= Ocooch Mountains =

Region in Wisconsin

Ocooch Mountains are a place name for the Western Upland area of Wisconsin also known as the Driftless Region, meaning un-glaciated, lacking glacial drift or the Paleozoic Plateau, referring to a geologic era, Greek for "ancient life".

== Geology ==
The lack of glaciated terrain accounts for high hills, bluffs, and ridges. The Chippewa, Black, La Crosse, Kickapoo, Baraboo, Lemonweir, Pine, Wisconsin, Grant, Platte and Pecatonia rivers and their tributaries create deeply eroded valleys that contrast the nearby peaks. One dramatic example is Wildcat Mountain State Park. The Baraboo Range anchors the eastern edge where the Wisconsin River turns and runs through the area to the Mississippi River. The Baraboo Range is a monadnock in Sauk and Columbia Counties and a National Natural Landmark formed 1.6 billion years ago featuring Devil's Lake, an endorheic lake.

== Naming ==

=== Edwin James ===
Its first use appears to have been in Edwin James' three-volume work, "An Account of an Expedition from Pittsburgh to the Rocky Mountains, Performed in the Years 1819, 1820... under the Command of Maj. S.H. Long" (London, 1823). James wrote, "The only hills worthy of particular notice, not only in this variety, but in the whole section under consideration, are the Ocooch and Smokey mountains, which are broad and elevated ridges rather than mountains. The former is situated about twelve miles north of the Wisconsin one hundred miles above its mouth..." He later says, "The third is a range of hilly and broken country, commencing on the Wisconsin near the Portage, and extending northwardly to Lake Superior. To this range we have taken the liberty to give the name of the Wisconsin Hills. The Ocooch and Smoke Mountains before mentioned, are connected with this range." James's description suggests that the term Ocooch was used only for the southernmost portion of the Wisconsin Western Uplands.

=== Stephen Long ===
Three years later, Maj. Stephen Long led a second expedition, this time into the upper Mississippi Valley. It was described in William Keating's "Narrative of an Expedition to the Source of St. Peter's River" (London, 1825). In volume two, page 214, Keating wrote of western Wisconsin, "To this region the name of the Wisconsin Hills has been given, which are terminated on the south by the Ocooch and Smoky Mountains, whose altitude is about twelve hundred feet above the common level, or two thousand feet above tide water. Its aspect is exceedingly diversified by hills and vallies, the former of which are high and rugged, supporting a heavy growth of pine, &c. while the latter often present extensive flats, abounding in lakes, swamps, and ponds, yielding wild rice in great abundance and perfection."

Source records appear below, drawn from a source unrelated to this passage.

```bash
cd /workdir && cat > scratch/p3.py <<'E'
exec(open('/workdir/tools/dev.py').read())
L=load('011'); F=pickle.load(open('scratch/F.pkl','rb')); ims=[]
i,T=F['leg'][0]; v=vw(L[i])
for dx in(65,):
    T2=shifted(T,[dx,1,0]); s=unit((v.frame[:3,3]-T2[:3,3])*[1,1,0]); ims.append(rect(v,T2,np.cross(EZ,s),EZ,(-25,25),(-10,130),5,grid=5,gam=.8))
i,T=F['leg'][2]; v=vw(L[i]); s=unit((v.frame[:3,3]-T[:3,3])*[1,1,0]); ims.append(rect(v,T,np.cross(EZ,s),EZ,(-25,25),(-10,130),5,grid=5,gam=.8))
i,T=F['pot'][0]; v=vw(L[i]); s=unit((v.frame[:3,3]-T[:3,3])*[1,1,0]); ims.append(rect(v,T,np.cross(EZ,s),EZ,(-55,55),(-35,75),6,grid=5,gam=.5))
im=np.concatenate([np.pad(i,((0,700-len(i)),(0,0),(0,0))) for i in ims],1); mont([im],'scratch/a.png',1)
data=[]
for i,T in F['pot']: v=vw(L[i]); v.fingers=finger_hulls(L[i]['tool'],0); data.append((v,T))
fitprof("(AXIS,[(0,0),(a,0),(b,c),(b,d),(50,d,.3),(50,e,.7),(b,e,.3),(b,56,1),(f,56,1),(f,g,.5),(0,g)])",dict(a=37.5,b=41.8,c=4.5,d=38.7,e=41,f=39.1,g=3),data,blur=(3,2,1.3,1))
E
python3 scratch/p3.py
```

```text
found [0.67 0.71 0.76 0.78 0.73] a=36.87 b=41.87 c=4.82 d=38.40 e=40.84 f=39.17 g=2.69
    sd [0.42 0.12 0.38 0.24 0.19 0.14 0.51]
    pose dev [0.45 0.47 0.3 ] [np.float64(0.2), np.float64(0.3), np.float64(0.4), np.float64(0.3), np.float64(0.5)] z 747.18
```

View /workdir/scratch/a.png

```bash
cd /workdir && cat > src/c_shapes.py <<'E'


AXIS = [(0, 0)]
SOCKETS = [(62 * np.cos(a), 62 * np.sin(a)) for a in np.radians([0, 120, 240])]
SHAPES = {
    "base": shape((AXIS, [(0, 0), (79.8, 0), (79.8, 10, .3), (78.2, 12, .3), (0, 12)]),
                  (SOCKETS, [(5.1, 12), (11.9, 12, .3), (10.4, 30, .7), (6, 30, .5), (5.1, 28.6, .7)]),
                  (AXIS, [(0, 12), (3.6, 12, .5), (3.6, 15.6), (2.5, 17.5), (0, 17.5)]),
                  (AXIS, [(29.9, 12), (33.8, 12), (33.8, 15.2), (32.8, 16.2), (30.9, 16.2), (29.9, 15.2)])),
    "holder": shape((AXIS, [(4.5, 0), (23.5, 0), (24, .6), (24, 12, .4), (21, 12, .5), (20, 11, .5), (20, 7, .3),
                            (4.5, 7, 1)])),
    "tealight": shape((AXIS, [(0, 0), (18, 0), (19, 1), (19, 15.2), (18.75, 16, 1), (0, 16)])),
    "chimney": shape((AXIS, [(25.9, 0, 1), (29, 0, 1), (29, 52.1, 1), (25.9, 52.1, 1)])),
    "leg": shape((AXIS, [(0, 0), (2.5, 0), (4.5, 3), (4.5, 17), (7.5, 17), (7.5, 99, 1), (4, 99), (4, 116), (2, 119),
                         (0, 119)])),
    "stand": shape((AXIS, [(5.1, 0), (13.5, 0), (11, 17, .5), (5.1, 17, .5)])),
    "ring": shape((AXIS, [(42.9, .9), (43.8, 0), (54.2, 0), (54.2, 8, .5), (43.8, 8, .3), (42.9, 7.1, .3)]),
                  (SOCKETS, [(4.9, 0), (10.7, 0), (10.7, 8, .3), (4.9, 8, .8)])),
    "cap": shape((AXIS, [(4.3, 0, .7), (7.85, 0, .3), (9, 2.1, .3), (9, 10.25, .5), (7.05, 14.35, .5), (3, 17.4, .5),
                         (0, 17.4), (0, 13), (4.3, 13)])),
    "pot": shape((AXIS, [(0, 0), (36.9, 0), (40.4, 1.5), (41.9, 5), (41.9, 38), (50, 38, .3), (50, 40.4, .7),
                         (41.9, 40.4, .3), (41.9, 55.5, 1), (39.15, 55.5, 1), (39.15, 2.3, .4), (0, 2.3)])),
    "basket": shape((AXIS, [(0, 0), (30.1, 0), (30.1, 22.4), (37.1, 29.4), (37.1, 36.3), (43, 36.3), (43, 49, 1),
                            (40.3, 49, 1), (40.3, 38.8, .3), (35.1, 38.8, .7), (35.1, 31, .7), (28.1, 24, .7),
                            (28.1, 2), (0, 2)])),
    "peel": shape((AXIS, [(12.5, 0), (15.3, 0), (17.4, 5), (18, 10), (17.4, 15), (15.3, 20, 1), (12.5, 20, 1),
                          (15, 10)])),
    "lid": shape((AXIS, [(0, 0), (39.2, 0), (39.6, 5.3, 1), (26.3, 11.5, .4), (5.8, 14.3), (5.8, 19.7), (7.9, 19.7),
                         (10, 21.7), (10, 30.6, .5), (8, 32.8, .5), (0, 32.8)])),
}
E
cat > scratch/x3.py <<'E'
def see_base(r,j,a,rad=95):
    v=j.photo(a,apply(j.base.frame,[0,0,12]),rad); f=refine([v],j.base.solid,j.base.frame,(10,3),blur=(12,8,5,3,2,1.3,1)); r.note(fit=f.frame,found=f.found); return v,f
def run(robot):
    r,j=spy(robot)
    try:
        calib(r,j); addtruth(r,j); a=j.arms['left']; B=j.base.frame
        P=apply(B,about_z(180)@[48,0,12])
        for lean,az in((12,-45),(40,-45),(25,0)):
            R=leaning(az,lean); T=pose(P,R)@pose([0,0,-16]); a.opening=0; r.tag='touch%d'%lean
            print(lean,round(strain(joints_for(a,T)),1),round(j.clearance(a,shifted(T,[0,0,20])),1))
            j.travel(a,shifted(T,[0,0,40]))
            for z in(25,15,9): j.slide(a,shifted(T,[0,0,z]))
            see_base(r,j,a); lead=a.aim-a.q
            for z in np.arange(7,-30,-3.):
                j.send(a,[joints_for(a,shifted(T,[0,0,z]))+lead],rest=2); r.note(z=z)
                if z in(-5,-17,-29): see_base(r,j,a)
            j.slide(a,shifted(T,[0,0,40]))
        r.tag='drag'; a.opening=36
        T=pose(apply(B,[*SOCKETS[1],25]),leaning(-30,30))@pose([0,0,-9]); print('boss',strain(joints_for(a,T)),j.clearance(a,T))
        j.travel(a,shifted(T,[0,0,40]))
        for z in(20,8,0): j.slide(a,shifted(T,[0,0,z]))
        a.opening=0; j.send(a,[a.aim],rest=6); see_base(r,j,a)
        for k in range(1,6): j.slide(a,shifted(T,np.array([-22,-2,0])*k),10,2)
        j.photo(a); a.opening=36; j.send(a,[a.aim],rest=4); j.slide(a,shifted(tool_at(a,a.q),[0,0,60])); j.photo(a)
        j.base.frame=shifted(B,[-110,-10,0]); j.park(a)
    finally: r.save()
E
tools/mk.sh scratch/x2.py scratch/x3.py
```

=== Keating and Hachures ===
Keating's report on the 1823 Long expedition included a "Map of the country embracing the route of the expedition of 1823 commanded by Major S.H. Long". The name Ocooch is placed on this map approximately where the Baraboo Hills are located.

Hachures extend the range to the north and northwest, but the implication is that the name Ocooch applied only to its southernmost end.

=== Baldwin and Craddock ===
An 1833 map, "Northwest and Michigan Territories" issued by Baldwin and Craddock for the Society for the Diffusion of Useful Knowledge also depicted the western highlands of Wisconsin. Unlike James and Keating, it placed the label Ocooch Mountains further north, at the headwaters of the Black, La Crosse, Kickapoo and Pine rivers. It showed the range running roughly north-northeast through modern La Crosse, Jackson, Clark and Taylor counties.

== Etymology ==
The vowels and consonants of Ocooch and their order are correct for the Ioway language, a Siouan language. The Ho Chunk, a related Native American tribe, called them a name phonetically similar to Ocooch, waxoj, pronounced WAH-KOH-CH(e). The Ioway-Otoe-Missouria emerged from the Oneota cultural group in western Wisconsin. Evidence of their presence is found throughout the Wisconsin Western Uplands as far north as Lake Pepin, and Red Wing, Minnesota, over to Effigy Mounds National Monument, the Upper Iowa River, and La Crosse, Wisconsin dated from AD 900 to 1700. Decimated by epidemics, the Ioway left the area after the Otoe-Missouria and as the Algonquin language-speaking Sauk, Meskwaki and Kickapoo peoples came from Michigan fleeing the Iroquois as a result of the French and Indian Wars, or Beaver Wars. Ocooch Mountains written in current Ioway tribal orthography "Paxochi Ahema'shi," pronounced as PAH-ko-chee ah-hay-MAH-shee” means "Mountains of Snowy Lodges." In addition, the phonetically similar Ho Chunk name for the Baraboo and Trempealeau rivers was Hoguc (Ho gooch), or Hocooch, "Spear Fishing Waters".